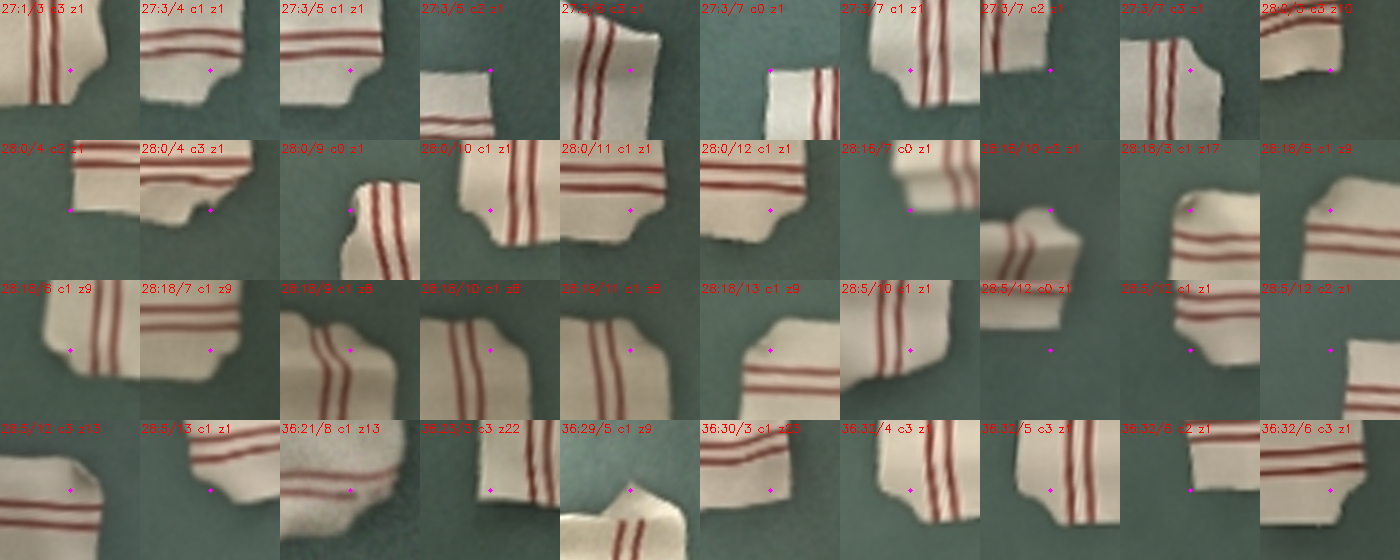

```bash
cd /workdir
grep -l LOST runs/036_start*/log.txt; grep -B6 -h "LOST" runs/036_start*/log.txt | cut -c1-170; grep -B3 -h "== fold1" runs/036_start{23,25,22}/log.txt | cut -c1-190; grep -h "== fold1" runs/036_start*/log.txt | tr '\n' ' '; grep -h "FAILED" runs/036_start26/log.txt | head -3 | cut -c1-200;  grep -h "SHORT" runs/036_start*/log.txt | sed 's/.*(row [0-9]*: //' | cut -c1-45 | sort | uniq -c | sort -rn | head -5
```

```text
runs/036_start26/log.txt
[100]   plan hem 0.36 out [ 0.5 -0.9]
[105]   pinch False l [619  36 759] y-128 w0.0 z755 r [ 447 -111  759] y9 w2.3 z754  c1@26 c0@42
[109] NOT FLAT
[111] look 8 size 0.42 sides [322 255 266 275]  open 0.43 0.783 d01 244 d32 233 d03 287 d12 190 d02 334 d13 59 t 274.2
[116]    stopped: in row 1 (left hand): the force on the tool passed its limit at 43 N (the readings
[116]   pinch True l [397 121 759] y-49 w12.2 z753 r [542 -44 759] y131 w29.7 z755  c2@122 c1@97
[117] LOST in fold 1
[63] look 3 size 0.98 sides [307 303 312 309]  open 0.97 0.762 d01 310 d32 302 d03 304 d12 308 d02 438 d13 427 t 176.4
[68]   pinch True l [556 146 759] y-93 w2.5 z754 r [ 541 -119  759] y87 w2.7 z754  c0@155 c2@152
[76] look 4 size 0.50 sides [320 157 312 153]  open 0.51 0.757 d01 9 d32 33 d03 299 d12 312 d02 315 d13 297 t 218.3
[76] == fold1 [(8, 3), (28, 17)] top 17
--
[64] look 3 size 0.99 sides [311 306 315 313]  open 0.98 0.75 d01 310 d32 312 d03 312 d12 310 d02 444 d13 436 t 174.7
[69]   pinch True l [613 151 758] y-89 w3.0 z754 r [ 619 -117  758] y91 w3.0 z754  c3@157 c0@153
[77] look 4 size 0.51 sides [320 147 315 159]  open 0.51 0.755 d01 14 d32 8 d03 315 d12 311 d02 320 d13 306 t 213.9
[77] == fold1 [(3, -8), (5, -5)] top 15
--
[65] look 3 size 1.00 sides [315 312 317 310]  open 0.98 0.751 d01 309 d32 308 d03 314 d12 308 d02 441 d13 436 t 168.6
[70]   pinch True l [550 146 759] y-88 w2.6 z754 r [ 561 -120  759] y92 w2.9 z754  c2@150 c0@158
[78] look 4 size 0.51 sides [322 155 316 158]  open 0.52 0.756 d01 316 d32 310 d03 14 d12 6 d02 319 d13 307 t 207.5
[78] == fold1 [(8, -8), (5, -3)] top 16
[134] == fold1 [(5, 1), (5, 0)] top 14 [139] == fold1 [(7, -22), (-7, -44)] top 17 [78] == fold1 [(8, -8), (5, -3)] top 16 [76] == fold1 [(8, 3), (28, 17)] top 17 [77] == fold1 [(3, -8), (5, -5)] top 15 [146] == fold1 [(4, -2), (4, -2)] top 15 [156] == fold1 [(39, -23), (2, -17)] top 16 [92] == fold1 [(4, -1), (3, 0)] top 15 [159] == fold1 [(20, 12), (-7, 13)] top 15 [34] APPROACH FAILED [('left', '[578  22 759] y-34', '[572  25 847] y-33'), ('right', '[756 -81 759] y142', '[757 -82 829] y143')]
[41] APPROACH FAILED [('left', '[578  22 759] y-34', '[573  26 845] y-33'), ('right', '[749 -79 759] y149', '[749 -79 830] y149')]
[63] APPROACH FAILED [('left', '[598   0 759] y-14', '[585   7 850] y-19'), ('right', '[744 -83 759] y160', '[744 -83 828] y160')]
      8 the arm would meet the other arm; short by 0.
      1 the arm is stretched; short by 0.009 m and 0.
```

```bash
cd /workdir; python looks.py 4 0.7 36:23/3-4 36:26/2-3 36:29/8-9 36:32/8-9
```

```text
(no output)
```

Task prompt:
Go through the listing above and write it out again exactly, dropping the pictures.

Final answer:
```bash
cd /workdir
grep -l LOST runs/036_start*/log.txt; grep -B6 -h "LOST" runs/036_start*/log.txt | cut -c1-170; grep -B3 -h "== fold1" runs/036_start{23,25,22}/log.txt | cut -c1-190; grep -h "== fold1" runs/036_start*/log.txt | tr '\n' ' '; grep -h "FAILED" runs/036_start26/log.txt | head -3 | cut -c1-200;  grep -h "SHORT" runs/036_start*/log.txt | sed 's/.*(row [0-9]*: //' | cut -c1-45 | sort | uniq -c | sort -rn | head -5
```

```text
runs/036_start26/log.txt
[100]   plan hem 0.36 out [ 0.5 -0.9]
[105]   pinch False l [619  36 759] y-128 w0.0 z755 r [ 447 -111  759] y9 w2.3 z754  c1@26 c0@42
[109] NOT FLAT
[111] look 8 size 0.42 sides [322 255 266 275]  open 0.43 0.783 d01 244 d32 233 d03 287 d12 190 d02 334 d13 59 t 274.2
[116]    stopped: in row 1 (left hand): the force on the tool passed its limit at 43 N (the readings
[116]   pinch True l [397 121 759] y-49 w12.2 z753 r [542 -44 759] y131 w29.7 z755  c2@122 c1@97
[117] LOST in fold 1
[63] look 3 size 0.98 sides [307 303 312 309]  open 0.97 0.762 d01 310 d32 302 d03 304 d12 308 d02 438 d13 427 t 176.4
[68]   pinch True l [556 146 759] y-93 w2.5 z754 r [ 541 -119  759] y87 w2.7 z754  c0@155 c2@152
[76] look 4 size 0.50 sides [320 157 312 153]  open 0.51 0.757 d01 9 d32 33 d03 299 d12 312 d02 315 d13 297 t 218.3
[76] == fold1 [(8, 3), (28, 17)] top 17
--
[64] look 3 size 0.99 sides [311 306 315 313]  open 0.98 0.75 d01 310 d32 312 d03 312 d12 310 d02 444 d13 436 t 174.7
[69]   pinch True l [613 151 758] y-89 w3.0 z754 r [ 619 -117  758] y91 w3.0 z754  c3@157 c0@153
[77] look 4 size 0.51 sides [320 147 315 159]  open 0.51 0.755 d01 14 d32 8 d03 315 d12 311 d02 320 d13 306 t 213.9
[77] == fold1 [(3, -8), (5, -5)] top 15
--
[65] look 3 size 1.00 sides [315 312 317 310]  open 0.98 0.751 d01 309 d32 308 d03 314 d12 308 d02 441 d13 436 t 168.6
[70]   pinch True l [550 146 759] y-88 w2.6 z754 r [ 561 -120  759] y92 w2.9 z754  c2@150 c0@158
[78] look 4 size 0.51 sides [322 155 316 158]  open 0.52 0.756 d01 316 d32 310 d03 14 d12 6 d02 319 d13 307 t 207.5
[78] == fold1 [(8, -8), (5, -3)] top 16
[134] == fold1 [(5, 1), (5, 0)] top 14 [139] == fold1 [(7, -22), (-7, -44)] top 17 [78] == fold1 [(8, -8), (5, -3)] top 16 [76] == fold1 [(8, 3), (28, 17)] top 17 [77] == fold1 [(3, -8), (5, -5)] top 15 [146] == fold1 [(4, -2), (4, -2)] top 15 [156] == fold1 [(39, -23), (2, -17)] top 16 [92] == fold1 [(4, -1), (3, 0)] top 15 [159] == fold1 [(20, 12), (-7, 13)] top 15 [34] APPROACH FAILED [('left', '[578  22 759] y-34', '[572  25 847] y-33'), ('right', '[756 -81 759] y142', '[757 -82 829] y143')]
[41] APPROACH FAILED [('left', '[578  22 759] y-34', '[573  26 845] y-33'), ('right', '[749 -79 759] y149', '[749 -79 830] y149')]
[63] APPROACH FAILED [('left', '[598   0 759] y-14', '[585   7 850] y-19'), ('right', '[744 -83 759] y160', '[744 -83 828] y160')]
      8 the arm would meet the other arm; short by 0.
      1 the arm is stretched; short by 0.009 m and 0.
```

```bash
cd /workdir; python looks.py 4 0.7 36:23/3-4 36:26/2-3 36:29/8-9 36:32/8-9
```

```text
(no output)
```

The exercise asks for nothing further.